Подобное поведение Жемчужиной дало повод враждебным людям подтверждать распространяемые ими провокационные слухи о том, что Михоэлс был преднамеренно убит.
На очной ставке Фефер заявил также, что Жемчужина обещала оказать всяческую помощь в увековечении памяти Михоэлса:
«Зная, что Михоэлс поддерживал все время связь с Жемчужиной, советовался и что она доброжелательно к нему относилась, я решил позвонить Жемчужиной и просить ее помощи в продвижении вопроса об увековечении памяти Михоэлса.
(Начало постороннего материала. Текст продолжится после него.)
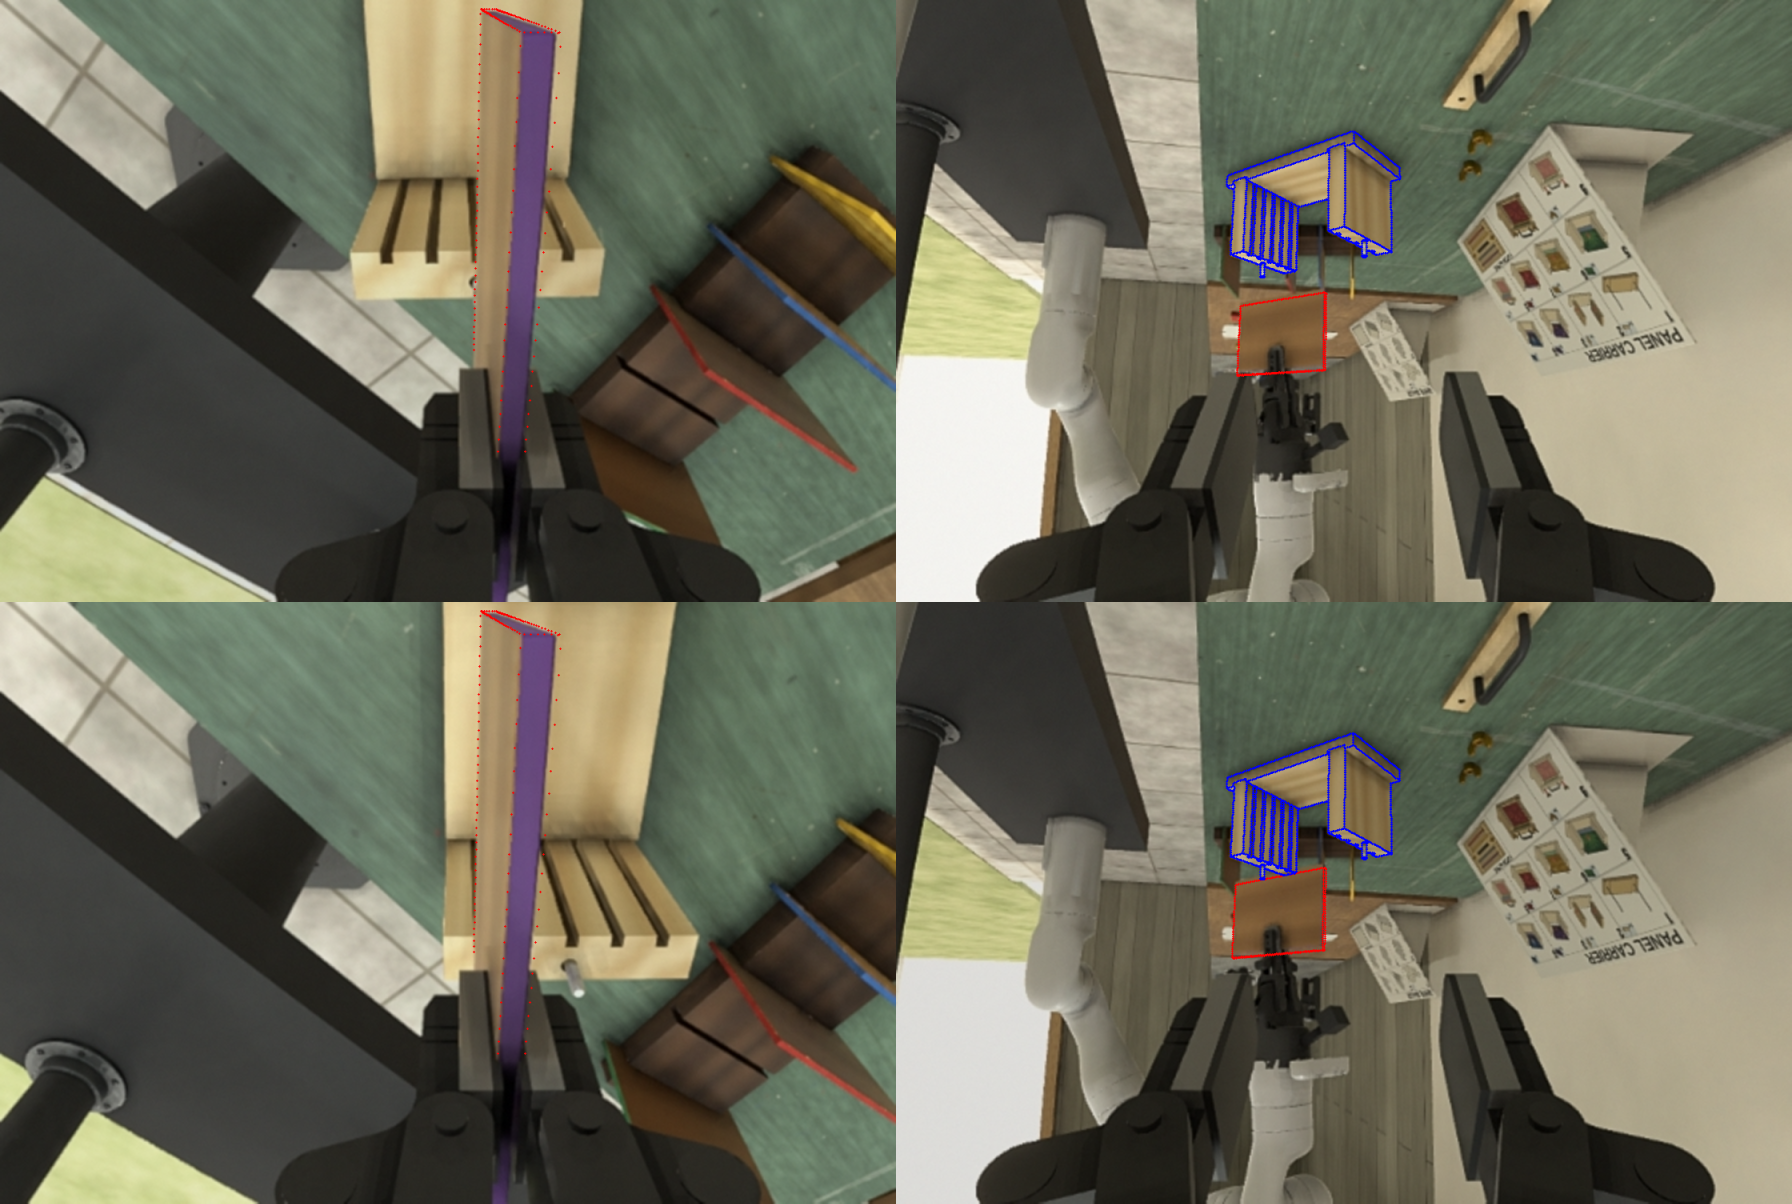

Дело в том, что среди артистов театра шли разговоры, почему до сих пор нет правительственного сообщения о смерти Михоэлса и увековечений его памяти, и это расценивалось как определенная линия в национальной политике к евреям… Жемчужина мне сказала, что „да, я вас помню“. Затем она сообщила: „Я только что из театра, только успела раздеться, я простояла в глубокой печали у стены в течение 40 минут, меня просили представители театра пойти в почетный караул, но я была так разбита и просто не могла идти. Такой замечательный, такой крупный человек, великий артист, друг“. Я продолжал, что я хочу побеспокоить по такому поводу, чтобы вы помогли в увековечении памяти Михоэлса. Она мне ответила: „Я все сделаю, все, что в моих силах“».
Недостойное поведение Жемчужиной, как члена партии, зашло настолько далеко, что она не только участвовала в похоронах Михоэлса, афишируя перед еврейскими кругами свое соболезнование этому человеку, политически враждебное лицо которого теперь достаточно изобличено, но и присутствовала на траурном богослужения в синагоге 14 марта 1945 года. Этот факт установлен заявлениями на очной ставке о Жемчужиной Фефера, Зускина и Слуцкого, которые ее лично видели в синагоге.